The Whitney focuses on 20th- and 21st-century American art. Its permanent collection comprises more than 21,000 paintings, sculptures, drawings, prints, photographs, films, videos, and artifacts of new media by more than 3,000 artists. It places a particular emphasis on exhibiting the work of living artists for its collection as well as maintaining an extensive permanent collection containing many important pieces from the first half of the last century. The museum's Annual and Biennial exhibitions have long been a venue for younger and less well-known artists whose work is showcased there.
From 1966 to 2014, the Whitney was located at 945 Madison Avenue at East 75th Street in Manhattan's Upper East Side. The museum closed in October 2014 to relocate to a new building designed by Renzo Piano located at 99 Gansevoort Street at Washington Street in the West Village/Meatpacking District neighborhoods of Lower Manhattan; it reopened at the new location on May 1, 2015.

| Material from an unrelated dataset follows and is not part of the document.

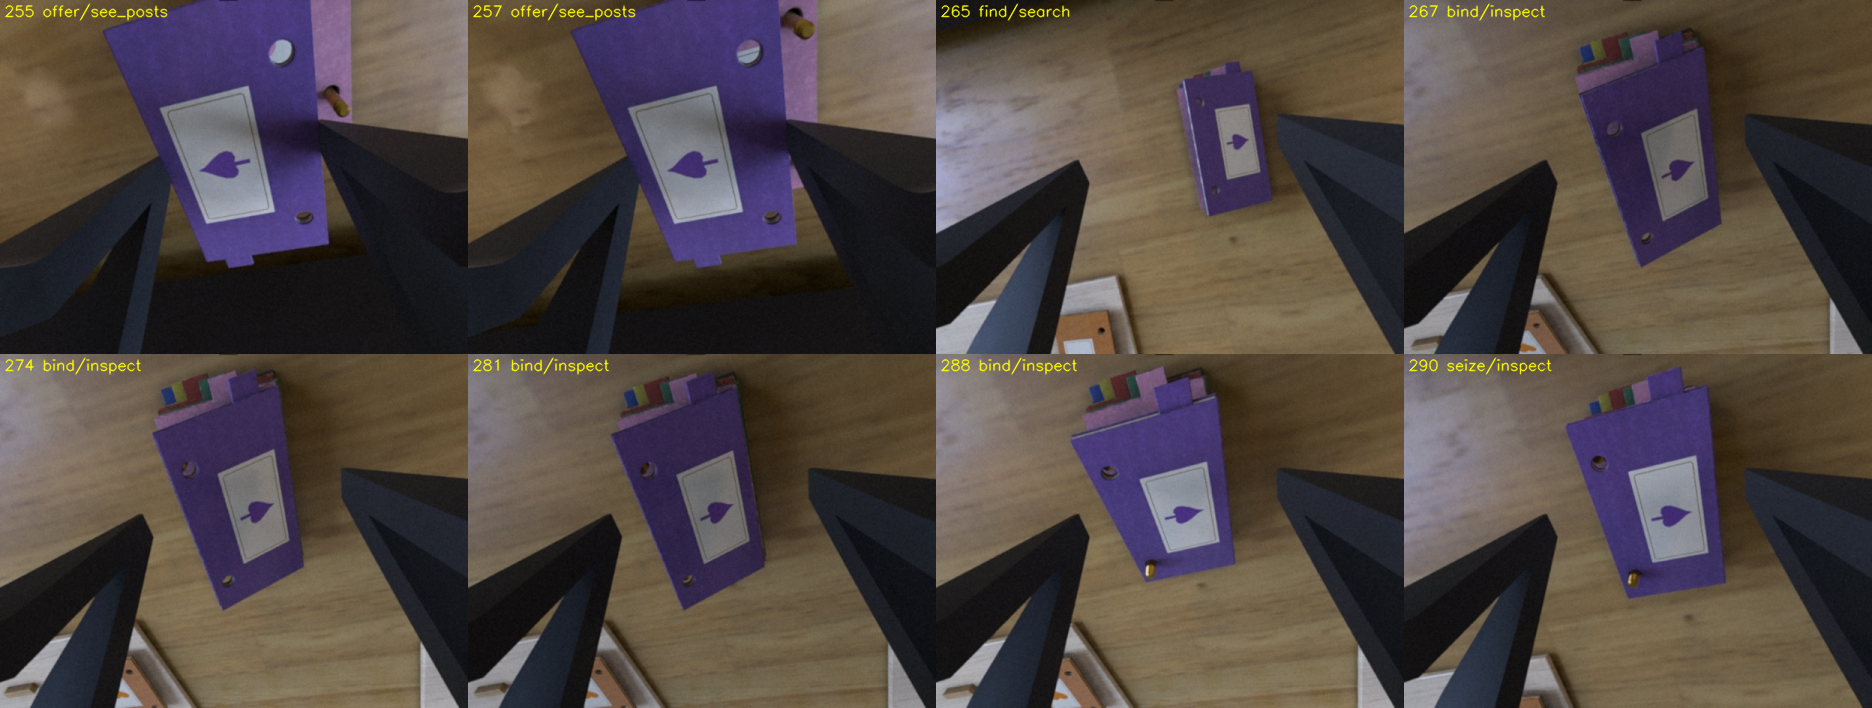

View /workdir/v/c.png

Gertrude Vanderbilt Whitney, the museum's namesake and founder, was herself a well-regarded sculptor as well as a serious art collector. As a patron of the arts, she had already achieved some success as the creator of the "Whitney Studio Club", a New York–based exhibition space which she created in 1918 to promote the works of avant-garde and unrecognized American artists. Whitney favored the radical art of the American artists of the Ashcan School such as John Sloan, George Luks and Everett Shinn, as well as others such as Edward Hopper, Stuart Davis, Charles Demuth, Charles Sheeler, and Max Weber.